YÜZDE 60’I SIHHAT HİZMETLERİNE PROBLEMSİZ ULAŞMIŞ
Doç. Dr. Eminoğlu, iştirakçilere, ‘Sağlık hizmetlerine ulaşımda rastgele bir sorun yaşadınız mı?’ sorusu da sorduklarını aktararak, “Sorumuza; Türkiye genelindeki iştirakçilerin yüzde 60’ı, tam kısıtlamanın olduğu ve kentler ortası seyahatin yasaklandığı periyotta sıhhat hizmetlerine meselesiz ulaştıkları karşılığını verdi. Ankara’dan araştırmaya katılanların hepsi sıhhat hizmetlerine ulaştıklarını belirttiler. Tam kısıtlamanın olduğu vakitlerde bulundukları vilayette şayet uzmanlaşmış tabip ya da hastane yok ise seyahat etme imkanları olmadığı için sıhhat hizmetlerinden geri kaldıklarını öğrendik. Bu da yaklaşık olarak bizim çalışma kümemizde yüzde 40’lık bir oranı oluşturuyordu. Genel olarak iştirakçilerin yarısından fazlası Covid-19 devrinde sıhhat hizmetlerine ulaştıklarını söz ettiler” dedi.

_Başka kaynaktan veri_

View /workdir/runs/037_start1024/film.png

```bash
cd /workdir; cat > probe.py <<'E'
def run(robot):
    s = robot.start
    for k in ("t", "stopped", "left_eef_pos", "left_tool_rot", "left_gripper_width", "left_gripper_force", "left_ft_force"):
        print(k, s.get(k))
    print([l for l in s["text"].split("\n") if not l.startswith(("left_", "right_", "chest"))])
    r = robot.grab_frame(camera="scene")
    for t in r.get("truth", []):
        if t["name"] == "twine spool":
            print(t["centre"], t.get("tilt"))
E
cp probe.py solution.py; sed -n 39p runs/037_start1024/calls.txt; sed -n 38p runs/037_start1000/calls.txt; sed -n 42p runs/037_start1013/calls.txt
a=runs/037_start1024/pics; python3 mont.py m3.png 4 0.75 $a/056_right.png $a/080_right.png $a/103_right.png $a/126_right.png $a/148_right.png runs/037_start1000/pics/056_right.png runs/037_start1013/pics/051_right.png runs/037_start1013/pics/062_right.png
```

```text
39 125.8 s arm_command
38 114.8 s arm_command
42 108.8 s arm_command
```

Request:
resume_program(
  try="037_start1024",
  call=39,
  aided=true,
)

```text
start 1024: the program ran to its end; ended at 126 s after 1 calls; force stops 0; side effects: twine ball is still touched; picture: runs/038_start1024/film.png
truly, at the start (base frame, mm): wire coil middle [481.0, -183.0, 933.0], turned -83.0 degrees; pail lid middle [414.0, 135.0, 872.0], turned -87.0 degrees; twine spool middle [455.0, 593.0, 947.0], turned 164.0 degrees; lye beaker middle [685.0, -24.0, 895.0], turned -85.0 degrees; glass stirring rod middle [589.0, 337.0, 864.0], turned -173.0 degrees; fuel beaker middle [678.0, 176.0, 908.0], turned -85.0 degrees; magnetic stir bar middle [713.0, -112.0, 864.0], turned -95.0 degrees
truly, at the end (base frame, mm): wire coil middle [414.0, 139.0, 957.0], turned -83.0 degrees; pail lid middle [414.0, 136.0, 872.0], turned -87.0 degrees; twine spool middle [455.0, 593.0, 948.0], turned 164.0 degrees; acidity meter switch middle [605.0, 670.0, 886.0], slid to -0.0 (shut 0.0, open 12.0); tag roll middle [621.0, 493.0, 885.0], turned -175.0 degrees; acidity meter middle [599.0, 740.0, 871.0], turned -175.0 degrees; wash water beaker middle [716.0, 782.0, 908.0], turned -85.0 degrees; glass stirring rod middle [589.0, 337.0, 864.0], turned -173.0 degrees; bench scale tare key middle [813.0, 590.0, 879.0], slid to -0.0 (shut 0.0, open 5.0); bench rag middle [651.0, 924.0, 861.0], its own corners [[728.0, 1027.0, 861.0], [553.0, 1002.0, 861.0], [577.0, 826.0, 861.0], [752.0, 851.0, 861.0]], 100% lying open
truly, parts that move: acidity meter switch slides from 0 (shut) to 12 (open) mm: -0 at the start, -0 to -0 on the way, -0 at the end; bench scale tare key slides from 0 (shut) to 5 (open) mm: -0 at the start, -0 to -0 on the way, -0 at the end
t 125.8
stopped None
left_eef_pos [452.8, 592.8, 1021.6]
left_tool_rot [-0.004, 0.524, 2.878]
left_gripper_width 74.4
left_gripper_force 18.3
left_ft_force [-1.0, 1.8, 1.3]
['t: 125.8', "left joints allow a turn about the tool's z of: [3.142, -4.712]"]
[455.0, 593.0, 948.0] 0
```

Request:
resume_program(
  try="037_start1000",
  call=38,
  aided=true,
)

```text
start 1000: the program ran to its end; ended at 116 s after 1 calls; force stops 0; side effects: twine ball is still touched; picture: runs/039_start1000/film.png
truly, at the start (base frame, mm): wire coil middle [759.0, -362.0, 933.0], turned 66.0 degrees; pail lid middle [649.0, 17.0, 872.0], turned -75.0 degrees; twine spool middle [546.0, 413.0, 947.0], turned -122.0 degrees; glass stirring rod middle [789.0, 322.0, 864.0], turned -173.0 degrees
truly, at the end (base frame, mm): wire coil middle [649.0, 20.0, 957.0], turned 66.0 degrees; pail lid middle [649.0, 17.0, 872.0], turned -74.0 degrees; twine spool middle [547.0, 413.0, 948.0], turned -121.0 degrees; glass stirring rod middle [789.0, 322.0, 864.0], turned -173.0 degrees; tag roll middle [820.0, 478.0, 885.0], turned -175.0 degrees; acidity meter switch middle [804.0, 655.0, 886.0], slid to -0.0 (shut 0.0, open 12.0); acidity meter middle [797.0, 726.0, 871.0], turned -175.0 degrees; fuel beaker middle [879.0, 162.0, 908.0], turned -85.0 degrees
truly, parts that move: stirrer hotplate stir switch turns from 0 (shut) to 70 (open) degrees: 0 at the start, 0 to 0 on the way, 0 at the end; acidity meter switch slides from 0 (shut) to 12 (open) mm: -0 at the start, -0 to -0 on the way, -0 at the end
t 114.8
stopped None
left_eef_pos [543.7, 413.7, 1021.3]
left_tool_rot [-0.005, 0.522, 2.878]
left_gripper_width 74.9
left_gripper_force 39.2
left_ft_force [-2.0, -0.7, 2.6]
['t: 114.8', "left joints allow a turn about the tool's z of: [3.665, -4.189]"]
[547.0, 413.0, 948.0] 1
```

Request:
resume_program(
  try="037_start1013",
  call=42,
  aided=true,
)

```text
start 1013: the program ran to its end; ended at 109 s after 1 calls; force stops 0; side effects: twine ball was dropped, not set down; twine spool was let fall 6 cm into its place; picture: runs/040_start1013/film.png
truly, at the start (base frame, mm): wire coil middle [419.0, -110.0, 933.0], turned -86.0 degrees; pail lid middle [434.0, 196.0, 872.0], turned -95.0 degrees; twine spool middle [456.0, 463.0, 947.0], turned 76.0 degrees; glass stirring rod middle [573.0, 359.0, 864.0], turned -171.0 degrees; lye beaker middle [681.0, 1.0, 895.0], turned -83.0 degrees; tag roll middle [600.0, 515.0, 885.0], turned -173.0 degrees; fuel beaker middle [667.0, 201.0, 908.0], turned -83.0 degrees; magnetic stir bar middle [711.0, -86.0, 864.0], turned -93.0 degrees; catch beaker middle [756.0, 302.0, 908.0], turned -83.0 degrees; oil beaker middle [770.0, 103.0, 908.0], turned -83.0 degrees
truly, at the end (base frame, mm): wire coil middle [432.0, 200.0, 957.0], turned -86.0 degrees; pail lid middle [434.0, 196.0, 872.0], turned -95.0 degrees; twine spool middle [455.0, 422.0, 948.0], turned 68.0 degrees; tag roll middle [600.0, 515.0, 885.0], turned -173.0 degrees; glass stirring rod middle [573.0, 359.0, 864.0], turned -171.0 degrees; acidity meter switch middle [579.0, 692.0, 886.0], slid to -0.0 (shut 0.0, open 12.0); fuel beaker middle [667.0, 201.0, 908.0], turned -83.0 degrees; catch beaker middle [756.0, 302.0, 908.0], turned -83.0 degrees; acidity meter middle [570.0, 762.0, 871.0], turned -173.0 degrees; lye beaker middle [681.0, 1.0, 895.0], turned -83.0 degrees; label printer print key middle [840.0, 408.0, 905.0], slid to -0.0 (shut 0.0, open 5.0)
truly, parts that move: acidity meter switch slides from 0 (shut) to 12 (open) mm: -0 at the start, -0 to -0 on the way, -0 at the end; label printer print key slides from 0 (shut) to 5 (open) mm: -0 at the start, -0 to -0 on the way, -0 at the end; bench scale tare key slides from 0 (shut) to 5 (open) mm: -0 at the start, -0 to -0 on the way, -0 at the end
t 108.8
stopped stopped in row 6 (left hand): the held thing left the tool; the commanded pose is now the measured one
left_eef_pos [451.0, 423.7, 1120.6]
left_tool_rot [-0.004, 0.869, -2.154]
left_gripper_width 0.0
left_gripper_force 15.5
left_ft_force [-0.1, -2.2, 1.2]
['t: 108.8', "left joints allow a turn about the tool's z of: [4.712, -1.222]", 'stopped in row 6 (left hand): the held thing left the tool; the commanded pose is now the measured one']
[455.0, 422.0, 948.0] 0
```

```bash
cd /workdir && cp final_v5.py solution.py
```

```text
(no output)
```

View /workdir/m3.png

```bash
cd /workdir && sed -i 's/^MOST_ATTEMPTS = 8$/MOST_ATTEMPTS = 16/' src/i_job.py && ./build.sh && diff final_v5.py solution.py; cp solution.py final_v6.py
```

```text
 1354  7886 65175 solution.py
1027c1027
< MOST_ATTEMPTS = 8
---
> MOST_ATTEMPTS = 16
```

‘ANNELERİN YÜZDE 40’INDA DEPRESYON OLDU’
Doç. Dr. Eminoğlu, araştırmada kalıtsal hastalığı bulunan çocukların ailelerinde pandemi devrinde ‘anne depresyonu’nun da arttığını gözlemlediklerini belirterek şunları söyledi:
“Ailesinde Covid-19 geçiren ya da iş kaybı yaşayan ailelerimiz olunca ‘anne depresyonu’nu değerlendirdik. Esasen hepimizi negatif etkileyen bir süreçti; lakin bizim çalışma kümemizde da yaklaşık annelerin yüzde 40’ında depresyon olduğunu saptadık. Çocuklarda bu kronik rahatsızlıklar zati anne ve babalar için epey sıkıntı; zira daima desteklenmesi gereken bir çocukla berabersiniz. Daima teşhis ve takip kısımlarının çok titizlikle yapılması gereken bir hasta kümesi. Beraberinde Covid-19’un getirdiği kaygı, gerilim; ‘sağlık hizmetlerine ulaşabilecek miyim, tedavisini alabilecek miyim’ üzere sorular annelerde biraz daha negatif bir tesir oluşturdu.”
‘TELE TIP SIHHAT SİSTEMİNE ENTEGRE EDİLMELİ’
Doç. Dr. Eminoğlu, ayrıyeten salgında çok büyük gayretler verdiklerini de lisana getirerek, “Özellikle hem Türk doktorlarının ve sıhhat işçilerinin fevkalâde uğraşlı gayretleri hem Sıhhat Bakanlığı’nın vaktinde aldığı tedbirlerle biz bu periyodu ülke olarak muvaffakiyetle atlattık lakin hepimiz kimi dersler çıkardık. Bundan sonra oluşabilecek pandemiler yahut diğer riskli durumlar için tele tıp sisteminin sıhhat sistemimize bir an evvel entegre edilmesi ve tıpkı vakitte tekrar bu destekleyici usullerden meskende tedavi seçeneklerinin de sıhhat sistemine entegrasyonu ehemmiyet taşımakta. Bu mevzuda zati çalışmalar vardı ama Covid-19 periyodu bunun kıymetini daha da öne çıkardı, diyebiliriz” dedi.